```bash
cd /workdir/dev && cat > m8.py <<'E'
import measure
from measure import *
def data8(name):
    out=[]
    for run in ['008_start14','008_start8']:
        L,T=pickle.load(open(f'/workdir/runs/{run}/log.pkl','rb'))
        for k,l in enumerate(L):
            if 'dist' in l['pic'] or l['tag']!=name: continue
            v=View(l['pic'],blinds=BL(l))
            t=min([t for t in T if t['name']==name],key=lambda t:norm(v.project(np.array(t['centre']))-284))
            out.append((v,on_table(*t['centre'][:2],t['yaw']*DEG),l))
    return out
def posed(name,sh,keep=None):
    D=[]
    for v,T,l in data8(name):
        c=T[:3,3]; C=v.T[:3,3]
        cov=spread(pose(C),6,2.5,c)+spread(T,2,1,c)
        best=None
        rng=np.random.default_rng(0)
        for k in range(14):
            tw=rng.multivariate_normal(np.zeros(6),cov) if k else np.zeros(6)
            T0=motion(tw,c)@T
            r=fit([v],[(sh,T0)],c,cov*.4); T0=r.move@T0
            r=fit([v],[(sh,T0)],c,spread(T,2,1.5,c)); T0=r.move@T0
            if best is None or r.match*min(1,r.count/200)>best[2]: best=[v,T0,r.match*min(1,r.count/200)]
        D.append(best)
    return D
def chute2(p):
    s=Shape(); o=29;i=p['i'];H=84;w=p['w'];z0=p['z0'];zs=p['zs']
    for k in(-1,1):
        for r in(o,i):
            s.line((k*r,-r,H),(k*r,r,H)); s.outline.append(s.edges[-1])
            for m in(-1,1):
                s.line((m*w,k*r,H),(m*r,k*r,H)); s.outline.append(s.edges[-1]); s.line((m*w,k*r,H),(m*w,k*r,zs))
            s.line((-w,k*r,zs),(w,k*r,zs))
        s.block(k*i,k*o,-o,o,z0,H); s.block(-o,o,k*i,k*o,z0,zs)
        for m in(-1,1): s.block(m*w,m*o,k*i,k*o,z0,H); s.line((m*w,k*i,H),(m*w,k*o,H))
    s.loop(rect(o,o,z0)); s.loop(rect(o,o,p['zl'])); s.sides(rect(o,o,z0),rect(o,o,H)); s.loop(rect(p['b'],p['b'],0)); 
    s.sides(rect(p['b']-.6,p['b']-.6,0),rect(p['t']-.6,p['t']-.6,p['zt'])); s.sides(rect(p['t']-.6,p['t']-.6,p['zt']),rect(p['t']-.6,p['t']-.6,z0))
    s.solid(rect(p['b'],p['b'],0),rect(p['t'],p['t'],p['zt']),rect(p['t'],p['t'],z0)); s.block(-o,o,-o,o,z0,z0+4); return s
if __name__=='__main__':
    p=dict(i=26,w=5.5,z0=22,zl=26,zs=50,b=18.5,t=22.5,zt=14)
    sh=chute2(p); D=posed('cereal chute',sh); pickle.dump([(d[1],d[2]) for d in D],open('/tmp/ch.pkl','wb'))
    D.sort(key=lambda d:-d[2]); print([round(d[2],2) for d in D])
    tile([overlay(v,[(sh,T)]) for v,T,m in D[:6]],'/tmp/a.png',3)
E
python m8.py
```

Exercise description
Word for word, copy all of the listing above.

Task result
```bash
cd /workdir/dev && cat > m8.py <<'E'
import measure
from measure import *
def data8(name):
    out=[]
    for run in ['008_start14','008_start8']:
        L,T=pickle.load(open(f'/workdir/runs/{run}/log.pkl','rb'))
        for k,l in enumerate(L):
            if 'dist' in l['pic'] or l['tag']!=name: continue
            v=View(l['pic'],blinds=BL(l))
            t=min([t for t in T if t['name']==name],key=lambda t:norm(v.project(np.array(t['centre']))-284))
            out.append((v,on_table(*t['centre'][:2],t['yaw']*DEG),l))
    return out
def posed(name,sh,keep=None):
    D=[]
    for v,T,l in data8(name):
        c=T[:3,3]; C=v.T[:3,3]
        cov=spread(pose(C),6,2.5,c)+spread(T,2,1,c)
        best=None
        rng=np.random.default_rng(0)
        for k in range(14):
            tw=rng.multivariate_normal(np.zeros(6),cov) if k else np.zeros(6)
            T0=motion(tw,c)@T
            r=fit([v],[(sh,T0)],c,cov*.4); T0=r.move@T0
            r=fit([v],[(sh,T0)],c,spread(T,2,1.5,c)); T0=r.move@T0
            if best is None or r.match*min(1,r.count/200)>best[2]: best=[v,T0,r.match*min(1,r.count/200)]
        D.append(best)
    return D
def chute2(p):
    s=Shape(); o=29;i=p['i'];H=84;w=p['w'];z0=p['z0'];zs=p['zs']
    for k in(-1,1):
        for r in(o,i):
            s.line((k*r,-r,H),(k*r,r,H)); s.outline.append(s.edges[-1])
            for m in(-1,1):
                s.line((m*w,k*r,H),(m*r,k*r,H)); s.outline.append(s.edges[-1]); s.line((m*w,k*r,H),(m*w,k*r,zs))
            s.line((-w,k*r,zs),(w,k*r,zs))
        s.block(k*i,k*o,-o,o,z0,H); s.block(-o,o,k*i,k*o,z0,zs)
        for m in(-1,1): s.block(m*w,m*o,k*i,k*o,z0,H); s.line((m*w,k*i,H),(m*w,k*o,H))
    s.loop(rect(o,o,z0)); s.loop(rect(o,o,p['zl'])); s.sides(rect(o,o,z0),rect(o,o,H)); s.loop(rect(p['b'],p['b'],0)); 
    s.sides(rect(p['b']-.6,p['b']-.6,0),rect(p['t']-.6,p['t']-.6,p['zt'])); s.sides(rect(p['t']-.6,p['t']-.6,p['zt']),rect(p['t']-.6,p['t']-.6,z0))
    s.solid(rect(p['b'],p['b'],0),rect(p['t'],p['t'],p['zt']),rect(p['t'],p['t'],z0)); s.block(-o,o,-o,o,z0,z0+4); return s
if __name__=='__main__':
    p=dict(i=26,w=5.5,z0=22,zl=26,zs=50,b=18.5,t=22.5,zt=14)
    sh=chute2(p); D=posed('cereal chute',sh); pickle.dump([(d[1],d[2]) for d in D],open('/tmp/ch.pkl','wb'))
    D.sort(key=lambda d:-d[2]); print([round(d[2],2) for d in D])
    tile([overlay(v,[(sh,T)]) for v,T,m in D[:6]],'/tmp/a.png',3)
E
python m8.py
```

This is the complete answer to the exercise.